Personally do not believe any numbers that come out from the government, Numbers will always meet the needs of who it benefits in the White house, not the true reality of what is happening.

Don jones
Don jones
2 years ago
Reply to  Tre

Thank you. NOTHING is real. Look at how they ‘Concoct’ CPI data, removing components that are PRICE inflationary.

The Green Movement. The Wars. The Promises ALL broken.
I used to think: “Why do they not try to hide this shit?”
NOW we know that it is AS IT IS MEANT TO SEEM: THEY DO NOT CARE what we think in reality and only purvey to FASCIST interests, those that serve lobbyists.

There is NO people’s LOBBY, is there? If you find one, let me know when they are taken seriously.

BT
BT
2 years ago
Reply to  Six000MileYear

It’s hard to create a solid case for intentional bad data. Depending on your own political leanings, you can think of motivations for more favorable data or more pessimistic data, but it’s tougher to think of who might consistently benefit from *poor* data.

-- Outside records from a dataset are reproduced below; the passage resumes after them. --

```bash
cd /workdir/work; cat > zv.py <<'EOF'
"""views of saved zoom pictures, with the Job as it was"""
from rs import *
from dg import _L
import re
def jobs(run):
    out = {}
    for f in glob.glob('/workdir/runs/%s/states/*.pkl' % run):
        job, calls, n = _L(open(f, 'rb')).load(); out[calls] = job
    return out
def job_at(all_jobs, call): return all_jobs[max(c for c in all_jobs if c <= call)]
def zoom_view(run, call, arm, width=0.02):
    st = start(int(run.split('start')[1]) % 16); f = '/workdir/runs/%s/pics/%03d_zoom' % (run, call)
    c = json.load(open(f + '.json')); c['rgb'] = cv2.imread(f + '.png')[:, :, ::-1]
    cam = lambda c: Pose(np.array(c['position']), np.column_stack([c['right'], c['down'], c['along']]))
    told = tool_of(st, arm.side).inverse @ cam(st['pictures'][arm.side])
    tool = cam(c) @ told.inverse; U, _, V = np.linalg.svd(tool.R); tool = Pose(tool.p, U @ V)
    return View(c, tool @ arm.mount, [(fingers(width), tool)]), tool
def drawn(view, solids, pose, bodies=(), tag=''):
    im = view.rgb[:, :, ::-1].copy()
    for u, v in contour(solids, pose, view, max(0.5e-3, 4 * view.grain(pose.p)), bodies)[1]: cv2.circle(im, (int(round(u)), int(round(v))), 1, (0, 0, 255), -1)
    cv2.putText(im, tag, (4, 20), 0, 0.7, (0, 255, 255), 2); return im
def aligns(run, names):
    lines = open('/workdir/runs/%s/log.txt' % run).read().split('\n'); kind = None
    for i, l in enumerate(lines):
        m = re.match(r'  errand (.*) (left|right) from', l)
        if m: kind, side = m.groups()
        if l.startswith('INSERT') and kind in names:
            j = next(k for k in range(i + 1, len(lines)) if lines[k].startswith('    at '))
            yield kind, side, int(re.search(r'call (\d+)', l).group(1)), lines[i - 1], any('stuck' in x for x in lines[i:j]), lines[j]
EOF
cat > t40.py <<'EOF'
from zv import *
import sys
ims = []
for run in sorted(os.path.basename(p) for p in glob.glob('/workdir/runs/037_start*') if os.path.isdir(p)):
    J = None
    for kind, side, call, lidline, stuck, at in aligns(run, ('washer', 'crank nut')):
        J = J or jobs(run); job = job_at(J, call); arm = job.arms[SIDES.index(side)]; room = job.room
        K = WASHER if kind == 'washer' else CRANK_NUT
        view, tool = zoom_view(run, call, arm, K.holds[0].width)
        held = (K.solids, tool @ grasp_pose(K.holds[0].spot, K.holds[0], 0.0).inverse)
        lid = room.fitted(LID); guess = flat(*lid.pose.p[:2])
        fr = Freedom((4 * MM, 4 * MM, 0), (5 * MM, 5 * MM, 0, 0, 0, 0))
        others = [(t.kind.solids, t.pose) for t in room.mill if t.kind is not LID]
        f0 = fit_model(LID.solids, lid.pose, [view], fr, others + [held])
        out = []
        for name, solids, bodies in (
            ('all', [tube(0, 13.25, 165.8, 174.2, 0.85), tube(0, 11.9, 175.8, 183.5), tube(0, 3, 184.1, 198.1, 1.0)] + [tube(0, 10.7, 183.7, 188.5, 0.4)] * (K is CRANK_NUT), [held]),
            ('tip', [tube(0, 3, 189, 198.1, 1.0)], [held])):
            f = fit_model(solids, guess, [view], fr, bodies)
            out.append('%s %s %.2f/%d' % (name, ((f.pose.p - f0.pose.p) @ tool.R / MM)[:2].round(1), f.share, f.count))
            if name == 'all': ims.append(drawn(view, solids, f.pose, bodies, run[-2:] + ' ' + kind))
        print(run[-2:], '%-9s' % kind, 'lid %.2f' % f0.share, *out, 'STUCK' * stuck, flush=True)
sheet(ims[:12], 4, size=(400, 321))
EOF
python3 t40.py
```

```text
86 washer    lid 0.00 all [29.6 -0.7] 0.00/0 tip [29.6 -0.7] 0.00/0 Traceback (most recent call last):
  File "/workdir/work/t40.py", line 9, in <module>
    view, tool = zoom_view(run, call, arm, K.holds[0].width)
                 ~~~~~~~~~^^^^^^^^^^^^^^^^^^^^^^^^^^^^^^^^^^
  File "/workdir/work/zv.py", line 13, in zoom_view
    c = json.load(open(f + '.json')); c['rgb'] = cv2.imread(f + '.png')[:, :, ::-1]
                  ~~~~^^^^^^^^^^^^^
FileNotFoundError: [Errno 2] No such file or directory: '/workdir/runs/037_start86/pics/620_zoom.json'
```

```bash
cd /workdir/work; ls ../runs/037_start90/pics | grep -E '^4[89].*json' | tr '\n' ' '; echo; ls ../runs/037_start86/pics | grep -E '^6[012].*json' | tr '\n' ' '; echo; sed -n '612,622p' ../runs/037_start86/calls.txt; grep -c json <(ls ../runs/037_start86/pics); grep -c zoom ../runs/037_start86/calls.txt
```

More to the point here, the quality of nearly *all* data that’s necessarily dependent on survey or sample information has declined over the last couple of decades, mostly due to simple distrust of institutions and decline in the level of respect that’s accorded to subject matter experts. You see a lot of the symptoms of that on this blog (which I enjoy, but damn!)

Having known some of the people who put this stuff together, they’re mostly career statisticians, analysts, and economists just trying to put in an honest day’s work for a salary amount they could probably beat if they took their skills to the private sector. Most of them take their jobs extremely seriously and would consider the question moderately off-putting.

KidHorn
KidHorn
2 years ago
Reply to  BT

Have you ever worked for the federal government? Everything is political. The only thing people care about is keeping their job. The heads of BLS and BEA are no different. If they don’t do what they’re told, they might lose their positions and they have final say of every number.

TT
TT
2 years ago
Reply to  KidHorn

correct. worked in gov in my youth putting together demographic and cartographic andscientific data for NASA and NYS. the plebes doing the grunt work, are just sheep. the decisions and final say are political hacks.

dtj
dtj
2 years ago
Reply to  BT

Here’s an example of intentional bad data in the CPI: Owner’s equivalent rent. It undercounts housing costs BY DESIGN.

Who benefits if CPI is understated? Who loses?

Don jones
Don jones
2 years ago
Reply to  BT

OH, WOW, really: HOW can you attach that WONDERFUL WORD, “HONEST” to any of these outcomes?

Zardoz
Zardoz
2 years ago
Reply to  Six000MileYear

Never ascribe to malice that which can be explained by incompetence.